"When the Day Had No Name" : L’ennui à Skopje
Publié le 13-12-2017 à 07h53 - Mis à jour le 13-12-2017 à 07h57
La Macédonienne Teona Strugar Mitevska livre un portrait triste de la jeunesse de son pays.
Carton : “Le 12 avril 2013, le jeudi saint avant Pâques, les corps de quatre adolescents sont retrouvés près d’un lac à la sortie de Skopje. Ils étaient partis pêcher. Le fait divers a divisé profondément la société macédonienne.

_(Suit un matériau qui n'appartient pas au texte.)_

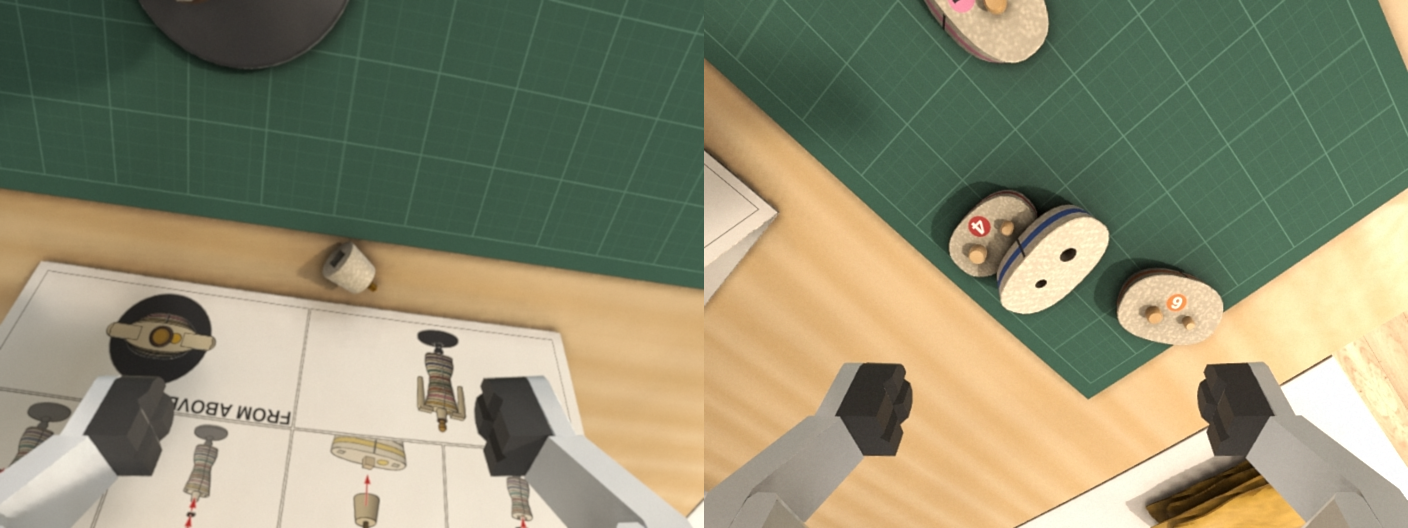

Mais le film ne parle pas d’eux…” “When The Day Had No Name” ne s’intéressera en effet pas à résoudre ce crime. Il s’intéresse plutôt à décrire l’environnement dans lequel évoluaient ces quatre gamins avant de rencontrer leur funeste destin.
Le film débute 24 heures plus tôt. On suit un groupe de six adolescents de Radichani, quartier de la banlieue de Skopje, dont un handicapé moteur. Ils se font une joie d’aller pêcher le lendemain au petit matin. Avant cela, ils décident de faire un arrêt dans un immeuble miteux. Là, tour à tour, ils vont passer sur le corps juvénile d’une prostituée mineure. Soi-disant pour devenir des hommes. Et la nuit de se poursuivre…
Son quatrième long métrage, la cinéaste macédonienne Teona Strugar Mitevska (découverte en 2009 avec le très beau “Je suis de Titov Veles” ) le construit entièrement autour de cette scène dure, que la réalisatrice filme de façon frontale et qu’elle étire durant près de 25 minutes. L’effet n’est pas gratuit, il est glaçant ! En effet, alors que l’on croit assister aux dernières heures de jeunes victimes de la stupidité et du nationalisme – le fait divers dont elle s’inspire impliquait la question de l’albanophobie –, on découvre les démons d’une jeunesse gagnée par l’indifférence, l’individualisme. Et peut-être plus encore l’ennui.
Très dur, “When the Day Had No Name” est porté par une mise en scène au cordeau et une bande-son angoissante. Dès les premières minutes, le film parvient à instiller une tension sourde. Et ce même quand la cinéaste enregistre des situations anodines. Quand Teona Strugar Mitevska filme sont ces corps masculins, le langage corporel d’une jeunesse incapable de s’affranchir du regard de la société macédonienne sur la masculinité. On se frappe, on s’insulte. On se frôle aussi parfois. Mais pas question de céder à une attirance mutuelle, au risque de passer pour un faible…
Le regard que porte Teona Strugar Mitevska sur la jeunesse de son pays est véritablement désespéré. Car aucun avenir n’est offert à ces jeunes tristes, qui ne trouvent aucun plaisir, ni quand ils baisent, ni quand ils boivent… Une jeunesse qui semble aussi malade que la société dans laquelle il évolue, où les parents, abrutis par la télévision, ne peuvent servir de modèles à des gamins délaissés privés de rêves. Qui ne songe même plus à partir, juste à tromper son ennui…

Réalisation : Teona Strugar Mitevska. Scénario : Teona Strugar Mitevska Elma Tataragic. Photographie : Agnès Godard. Musique : Jean Paul Dessy. Montage : Stefan Stabenow. Avec Leon Ristov, Hanis Bagashov, Dragan Mishevski… 1h31.